Friday, July 3, 2015

The Ant Hill Advantage


So for the last two weeks both Janine and I have been off on separate field adventures. This is not uncommon for geologists in the summer. School ends and we dash off for locations with rocks we cannot get at home. I plan on doing a longer post on the cool things I observed about the insides of old eroded volcanoes soon, but not just yet as the travels are not done!

Ant hill made up of volcanic minerals from the Hopi Buttes Volcanic Field, Navajo Nation, AZ, USA.
I did want to share a fun factoid about how ants help geologists when searching for specific rock types by using some examples from my recent field work. Whether or not you had an ant farm as a kid, its pretty easy to imagine the process involved in building an ant colony. The ants excavate tunnels underground and move the material from their tunnels to the surface. This material, moved grain by grain, adds up and can form a hill. As the ant colony gets larger, they bring up material from deeper underground. This helps geologists because it brings minerals to the surface that may be just out of sight. Because we live on a planet with weather (yay atmosphere!) and liquid water, the surface is constantly changing. The ants kindly bring up minerals and rocks that were buried by soil, wind blown dust, or plants and let geologists know where to look.

For example, in the Hopi Buttes Volcanic Field in the Navajo Nation, AZ, USA the deposits contain a lot of pyroxene. The old volcano insides (dikes, diatremes, etc.) stick up as obvious buttes, but the edges of these rocks are worn down and this makes it hard to figure out just how big the volcanic plumbing system was.
Buttes of black volcanic rock surrounded by red sand and siltstones of the Chinle Formation in the Hopi Buttes Volcanic Field.

To figure out where the contact between volcanic deposits and the old host rock is (in this case, sandstones and siltstones) we could use the ant hills to get a better idea of what rock was below us even in flat areas. If the hills were shiny and black, they were digging in the volcanic rocks! If they were red or pink, those were host rocks. We still dig holes to check, but they give us a head start.
Concentration of pyroxene crystals and small pieces of lava in an ant hill.

Another example was from the Dotsero Maar in Colorado, USA. We were tracking the ash deposits from the eruption (possibly as young as 5,000 years ago, making it the youngest eruption in Colorado). Ash quickly turns to soil and gets covered in plants and other debris. To check the location and thickness of the ash we needed to dig lots of holes. Kindly, ants brought up lapilli (pebble sized pieces of scoria) in areas where there were ash deposits and helped us to know where to dig. As digging in 100 F heat is hard work, we appreciated any advantage we could get.

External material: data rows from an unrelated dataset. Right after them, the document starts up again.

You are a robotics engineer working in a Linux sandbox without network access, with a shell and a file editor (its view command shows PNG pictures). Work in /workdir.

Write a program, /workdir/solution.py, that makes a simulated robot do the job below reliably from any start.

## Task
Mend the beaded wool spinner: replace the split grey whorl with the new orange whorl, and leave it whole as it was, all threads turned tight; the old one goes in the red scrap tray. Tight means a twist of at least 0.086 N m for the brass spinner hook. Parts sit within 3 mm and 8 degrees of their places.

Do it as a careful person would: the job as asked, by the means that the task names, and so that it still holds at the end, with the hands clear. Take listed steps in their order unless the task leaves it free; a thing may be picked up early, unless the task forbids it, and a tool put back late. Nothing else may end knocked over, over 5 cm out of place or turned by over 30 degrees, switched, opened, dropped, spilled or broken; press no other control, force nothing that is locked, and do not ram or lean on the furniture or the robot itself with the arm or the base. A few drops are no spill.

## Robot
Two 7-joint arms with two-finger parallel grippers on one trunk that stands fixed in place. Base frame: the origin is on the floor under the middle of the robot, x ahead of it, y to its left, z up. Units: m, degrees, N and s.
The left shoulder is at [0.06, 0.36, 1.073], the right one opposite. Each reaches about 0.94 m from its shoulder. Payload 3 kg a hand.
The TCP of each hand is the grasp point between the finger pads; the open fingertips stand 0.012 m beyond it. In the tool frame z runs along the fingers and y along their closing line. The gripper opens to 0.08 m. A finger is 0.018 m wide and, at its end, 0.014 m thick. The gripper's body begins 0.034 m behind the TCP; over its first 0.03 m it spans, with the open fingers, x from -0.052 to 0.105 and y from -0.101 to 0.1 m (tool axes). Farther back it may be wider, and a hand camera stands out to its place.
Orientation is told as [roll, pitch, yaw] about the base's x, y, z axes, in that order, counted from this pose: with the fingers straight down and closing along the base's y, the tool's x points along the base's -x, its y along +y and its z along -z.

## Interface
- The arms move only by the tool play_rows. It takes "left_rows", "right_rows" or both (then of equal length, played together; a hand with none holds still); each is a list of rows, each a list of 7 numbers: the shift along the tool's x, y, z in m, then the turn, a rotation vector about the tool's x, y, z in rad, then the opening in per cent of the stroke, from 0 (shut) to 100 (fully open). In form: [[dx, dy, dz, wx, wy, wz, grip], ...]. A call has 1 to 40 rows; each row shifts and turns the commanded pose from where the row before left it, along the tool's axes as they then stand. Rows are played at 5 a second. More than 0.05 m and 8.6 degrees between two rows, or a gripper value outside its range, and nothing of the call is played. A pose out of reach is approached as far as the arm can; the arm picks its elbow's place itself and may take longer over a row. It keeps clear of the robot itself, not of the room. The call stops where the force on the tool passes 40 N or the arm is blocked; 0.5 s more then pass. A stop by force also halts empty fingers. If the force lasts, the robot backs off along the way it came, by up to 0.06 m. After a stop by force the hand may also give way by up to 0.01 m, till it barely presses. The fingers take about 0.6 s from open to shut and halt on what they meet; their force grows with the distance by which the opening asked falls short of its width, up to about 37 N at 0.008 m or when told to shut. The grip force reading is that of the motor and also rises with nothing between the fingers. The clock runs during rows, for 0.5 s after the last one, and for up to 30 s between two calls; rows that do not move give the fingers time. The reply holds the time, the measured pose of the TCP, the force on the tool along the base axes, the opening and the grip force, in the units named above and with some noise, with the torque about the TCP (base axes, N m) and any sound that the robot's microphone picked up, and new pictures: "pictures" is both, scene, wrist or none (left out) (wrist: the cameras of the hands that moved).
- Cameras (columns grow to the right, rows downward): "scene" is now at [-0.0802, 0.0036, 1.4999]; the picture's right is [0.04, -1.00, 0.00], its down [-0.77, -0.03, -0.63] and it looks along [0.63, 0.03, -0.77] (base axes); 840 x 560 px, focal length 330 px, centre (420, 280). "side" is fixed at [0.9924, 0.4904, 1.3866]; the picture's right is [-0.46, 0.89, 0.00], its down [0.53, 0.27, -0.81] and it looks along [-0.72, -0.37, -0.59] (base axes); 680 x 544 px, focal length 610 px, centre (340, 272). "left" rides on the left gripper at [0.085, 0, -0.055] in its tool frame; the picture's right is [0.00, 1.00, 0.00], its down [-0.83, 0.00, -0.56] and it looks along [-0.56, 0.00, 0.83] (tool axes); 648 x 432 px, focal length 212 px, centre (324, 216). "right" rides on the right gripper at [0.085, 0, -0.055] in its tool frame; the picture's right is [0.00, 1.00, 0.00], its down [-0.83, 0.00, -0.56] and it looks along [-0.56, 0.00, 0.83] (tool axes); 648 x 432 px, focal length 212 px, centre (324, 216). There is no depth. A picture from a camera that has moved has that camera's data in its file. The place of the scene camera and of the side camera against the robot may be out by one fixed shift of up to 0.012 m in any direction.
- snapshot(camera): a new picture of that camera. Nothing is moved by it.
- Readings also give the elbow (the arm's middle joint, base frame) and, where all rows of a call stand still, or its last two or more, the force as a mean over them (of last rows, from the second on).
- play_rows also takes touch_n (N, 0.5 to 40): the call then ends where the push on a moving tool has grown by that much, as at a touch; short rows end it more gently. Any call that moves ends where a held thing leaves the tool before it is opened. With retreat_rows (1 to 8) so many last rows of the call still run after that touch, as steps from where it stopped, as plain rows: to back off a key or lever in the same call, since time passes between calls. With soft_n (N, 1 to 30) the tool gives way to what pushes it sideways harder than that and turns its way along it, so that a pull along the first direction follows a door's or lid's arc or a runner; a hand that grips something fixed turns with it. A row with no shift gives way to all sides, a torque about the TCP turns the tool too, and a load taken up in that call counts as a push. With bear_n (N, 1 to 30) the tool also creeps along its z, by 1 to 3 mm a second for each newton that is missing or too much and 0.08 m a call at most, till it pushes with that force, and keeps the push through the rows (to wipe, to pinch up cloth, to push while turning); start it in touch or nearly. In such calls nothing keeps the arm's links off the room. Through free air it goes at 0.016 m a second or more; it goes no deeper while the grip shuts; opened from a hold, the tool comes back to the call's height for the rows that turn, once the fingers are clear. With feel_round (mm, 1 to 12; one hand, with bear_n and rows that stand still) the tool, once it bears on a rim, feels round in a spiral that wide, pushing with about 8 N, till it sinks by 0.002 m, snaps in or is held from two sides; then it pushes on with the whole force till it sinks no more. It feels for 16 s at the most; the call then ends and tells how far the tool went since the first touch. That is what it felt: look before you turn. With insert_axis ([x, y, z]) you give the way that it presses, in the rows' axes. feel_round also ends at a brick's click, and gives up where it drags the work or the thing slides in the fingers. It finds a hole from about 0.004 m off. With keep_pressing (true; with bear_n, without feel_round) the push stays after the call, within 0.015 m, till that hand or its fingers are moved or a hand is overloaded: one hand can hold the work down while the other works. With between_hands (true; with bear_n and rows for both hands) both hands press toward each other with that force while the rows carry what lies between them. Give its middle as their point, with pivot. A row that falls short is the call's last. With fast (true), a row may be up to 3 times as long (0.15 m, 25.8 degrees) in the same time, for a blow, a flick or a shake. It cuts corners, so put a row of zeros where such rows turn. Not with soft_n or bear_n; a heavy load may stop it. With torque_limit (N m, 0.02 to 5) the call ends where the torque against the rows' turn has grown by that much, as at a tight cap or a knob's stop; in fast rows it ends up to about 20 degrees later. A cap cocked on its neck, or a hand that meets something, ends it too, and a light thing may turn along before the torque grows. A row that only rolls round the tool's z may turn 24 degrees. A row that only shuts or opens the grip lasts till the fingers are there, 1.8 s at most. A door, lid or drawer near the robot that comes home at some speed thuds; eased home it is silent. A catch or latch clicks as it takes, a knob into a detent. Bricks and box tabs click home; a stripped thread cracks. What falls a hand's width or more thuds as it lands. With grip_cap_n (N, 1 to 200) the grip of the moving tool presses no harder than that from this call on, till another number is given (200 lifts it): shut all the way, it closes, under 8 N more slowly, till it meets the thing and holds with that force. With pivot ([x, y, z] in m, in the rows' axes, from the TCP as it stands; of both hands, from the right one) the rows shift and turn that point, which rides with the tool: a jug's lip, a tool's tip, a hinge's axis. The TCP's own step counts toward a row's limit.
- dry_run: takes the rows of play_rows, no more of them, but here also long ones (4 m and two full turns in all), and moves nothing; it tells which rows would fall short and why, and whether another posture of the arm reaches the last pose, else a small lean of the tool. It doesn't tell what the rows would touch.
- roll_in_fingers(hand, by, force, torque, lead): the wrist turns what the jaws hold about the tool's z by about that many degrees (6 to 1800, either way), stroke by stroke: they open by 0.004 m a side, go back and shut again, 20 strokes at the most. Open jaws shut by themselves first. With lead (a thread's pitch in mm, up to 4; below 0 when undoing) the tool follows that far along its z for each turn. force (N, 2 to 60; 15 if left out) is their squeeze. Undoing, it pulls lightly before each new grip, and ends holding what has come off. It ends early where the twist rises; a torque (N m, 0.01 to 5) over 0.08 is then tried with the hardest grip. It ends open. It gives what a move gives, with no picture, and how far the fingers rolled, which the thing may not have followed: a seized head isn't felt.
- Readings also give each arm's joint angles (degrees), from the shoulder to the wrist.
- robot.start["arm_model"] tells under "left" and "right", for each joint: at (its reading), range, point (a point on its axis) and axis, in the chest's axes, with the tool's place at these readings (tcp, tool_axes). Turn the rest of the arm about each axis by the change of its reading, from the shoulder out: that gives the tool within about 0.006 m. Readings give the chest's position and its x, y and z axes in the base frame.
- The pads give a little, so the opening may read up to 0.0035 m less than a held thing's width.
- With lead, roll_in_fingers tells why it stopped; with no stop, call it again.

Digging for ash deposits. We could use the ant hills full of lapilli to know we were in a good spot.

There is actually a long history of geologists using ant hills to find minerals when prospecting. And even one case where other prospectors were known to plant minerals to trick their competitors into following false trails! If you want to read a neat book about prospecting, with proper credit to ants, I suggest Barren Lands which is a good way to learn about kimberlites and diamond mining.